Adam Johnson

The Hong Kong International Literary Festival speaker, who won a Pulitzer Prize for The Orphan Master’s Son, talks about his lonely childhood and why his stories tend to veer towards the bizarre

LOGO-SCMP

When Adam Johnson won the 2013 Pulitzer Prize for Fiction, for a novel set in North Korea, many were surprised that an American academic who had spent just five days in the country could write so convincingly and colourfully about the hermit kingdom. Understand a little about the author and his life, though, and it begins to make sense.

THE SUCCESS OF The Orphan Master’s Son (Random House) turned Johnson almost overnight from what he calls a “normal writer” into one with celebrity status.

“North Korea is a topic that people care about around the world, so suddenly I started getting invited everywhere,” says Johnson, a professor of English at Stanford University, in the United States.

But there was a drawback to the international invitations – separated from his family he began to get lonely. The solu­tion? Take them with him.

“Everywhere I go I drag my wife and kids,” says Johnson.

So, when he arrives for the Hong Kong International Literary Festival this week, he’ll do so accompanied by a family entourage of four.

“I’m a writer and [when he disappears into his study] I’ll say to them, ‘I’m going to go off and work’ and it doesn’t seem like work to them, it only seems like I’m missing. It’s only at events like this that they realise maybe what the product of that is,” says Johnson, by Skype from his home in San Francisco.

orphan-masters-sonGrowing up in Arizona, he longed to be part of a big family, says the author, sitting around a raucous dinner table. He was an only child, his mother was an only child and his parents divorced when he was eight. The loneliness was all the more acute because his mother, who was establishing a medical practice, was at work much of the time, and even when she wasn’t, she was distant.

“She was often kind of melancholy. Weekends we would get in her car and drive to Texas or New Mexico and she would listen to Motown and smoke a lot and we would not talk,” says Johnson.

He recalls wandering around the neighbourhood after school and rummaging through the neighbours’ rubbish bins in what he now realises was an attempt to understand the meaning of family.

“I would puzzle over who they were and what their families were like based on what they threw away. I would find something like a magazine and think, ‘Oh, a family reads magazines.’ And then I would press my mom to subscribe to a magazine.”

But his wasn’t an entirely bleak childhood. His father, who worked as a night security guard at the local zoo and had an attraction to the Sonoran Desert, was around in the early years and clearly had a sensitivity and sense of adventure that Johnson shares.

“Even though the desert seemed void of life, my father could always show me there was an ecosystem there if you were willing to see it,” says Johnson.

 

Before his parents split up, his father would take him to the zoo at sunset to give his mother – a psychologist – a chance to work on her PhD dissertation. Johnson recalls seeing a black rhino getting into difficulty giving birth and his father – ever game – jumping into the pit with a tranquilliser gun.

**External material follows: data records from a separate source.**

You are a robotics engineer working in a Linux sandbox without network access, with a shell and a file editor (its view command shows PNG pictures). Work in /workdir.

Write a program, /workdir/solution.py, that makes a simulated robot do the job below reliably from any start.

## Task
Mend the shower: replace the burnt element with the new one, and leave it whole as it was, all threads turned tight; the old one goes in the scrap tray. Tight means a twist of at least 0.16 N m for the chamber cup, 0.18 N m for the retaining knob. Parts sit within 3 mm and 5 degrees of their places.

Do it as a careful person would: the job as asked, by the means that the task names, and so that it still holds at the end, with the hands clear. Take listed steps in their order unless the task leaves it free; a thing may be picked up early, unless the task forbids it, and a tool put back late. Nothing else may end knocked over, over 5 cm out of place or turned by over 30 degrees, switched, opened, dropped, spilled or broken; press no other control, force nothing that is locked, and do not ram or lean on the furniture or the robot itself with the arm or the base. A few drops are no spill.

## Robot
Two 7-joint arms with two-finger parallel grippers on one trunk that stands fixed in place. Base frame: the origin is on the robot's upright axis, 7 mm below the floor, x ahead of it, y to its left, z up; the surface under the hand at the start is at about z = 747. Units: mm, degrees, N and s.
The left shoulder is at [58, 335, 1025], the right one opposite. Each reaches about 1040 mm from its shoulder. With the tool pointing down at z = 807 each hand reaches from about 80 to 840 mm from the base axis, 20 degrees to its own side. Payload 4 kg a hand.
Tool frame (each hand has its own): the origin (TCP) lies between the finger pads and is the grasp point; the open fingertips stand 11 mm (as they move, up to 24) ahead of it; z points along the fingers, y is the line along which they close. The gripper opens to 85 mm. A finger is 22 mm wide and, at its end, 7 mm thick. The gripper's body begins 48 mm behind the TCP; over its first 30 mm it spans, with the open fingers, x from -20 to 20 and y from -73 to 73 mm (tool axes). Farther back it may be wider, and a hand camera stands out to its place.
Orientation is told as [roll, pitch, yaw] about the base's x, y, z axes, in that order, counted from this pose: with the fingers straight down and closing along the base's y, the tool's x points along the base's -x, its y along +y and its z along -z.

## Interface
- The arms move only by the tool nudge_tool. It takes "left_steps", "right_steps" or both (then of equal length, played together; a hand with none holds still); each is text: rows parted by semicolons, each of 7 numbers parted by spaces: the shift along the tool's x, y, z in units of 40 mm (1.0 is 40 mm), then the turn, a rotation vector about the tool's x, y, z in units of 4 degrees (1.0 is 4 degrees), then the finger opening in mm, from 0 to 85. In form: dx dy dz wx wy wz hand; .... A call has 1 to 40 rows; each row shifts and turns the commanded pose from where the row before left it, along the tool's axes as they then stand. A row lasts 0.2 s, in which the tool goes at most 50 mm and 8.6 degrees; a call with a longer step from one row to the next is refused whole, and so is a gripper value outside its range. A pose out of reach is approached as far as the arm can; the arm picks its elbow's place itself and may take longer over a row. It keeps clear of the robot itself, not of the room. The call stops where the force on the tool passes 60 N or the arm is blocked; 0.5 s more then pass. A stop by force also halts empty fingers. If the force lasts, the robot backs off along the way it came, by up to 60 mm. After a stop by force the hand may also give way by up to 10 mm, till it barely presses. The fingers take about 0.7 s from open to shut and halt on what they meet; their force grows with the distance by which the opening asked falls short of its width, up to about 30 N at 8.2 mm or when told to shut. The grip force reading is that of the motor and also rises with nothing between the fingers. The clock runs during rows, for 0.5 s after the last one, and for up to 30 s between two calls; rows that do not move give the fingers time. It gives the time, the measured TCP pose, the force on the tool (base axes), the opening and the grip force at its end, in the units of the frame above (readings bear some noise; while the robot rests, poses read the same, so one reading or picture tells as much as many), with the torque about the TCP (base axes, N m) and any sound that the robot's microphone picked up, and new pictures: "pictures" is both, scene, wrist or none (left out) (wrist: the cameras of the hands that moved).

“My father was always in appreciation mode. We’d listen to the call of the lamas, wonder what they were talking about. We would spend our time robbing the zoo, culling animals and rousting people out of the parking lot who were trying to have sex,” says Johnson. “It was also a deeply magical time.”

Nevertheless, he was often lonely, and his imagination became his best friend and constant companion.

At Arizona State University, Johnson earned a BA in journalism in 1992, but his heart lay in fiction rather than fact. So much so that, midway through his undergraduate degree, his professor staged what Johnson calls “an inter­vention”, reprimanding him for making things up in the articles he wrote.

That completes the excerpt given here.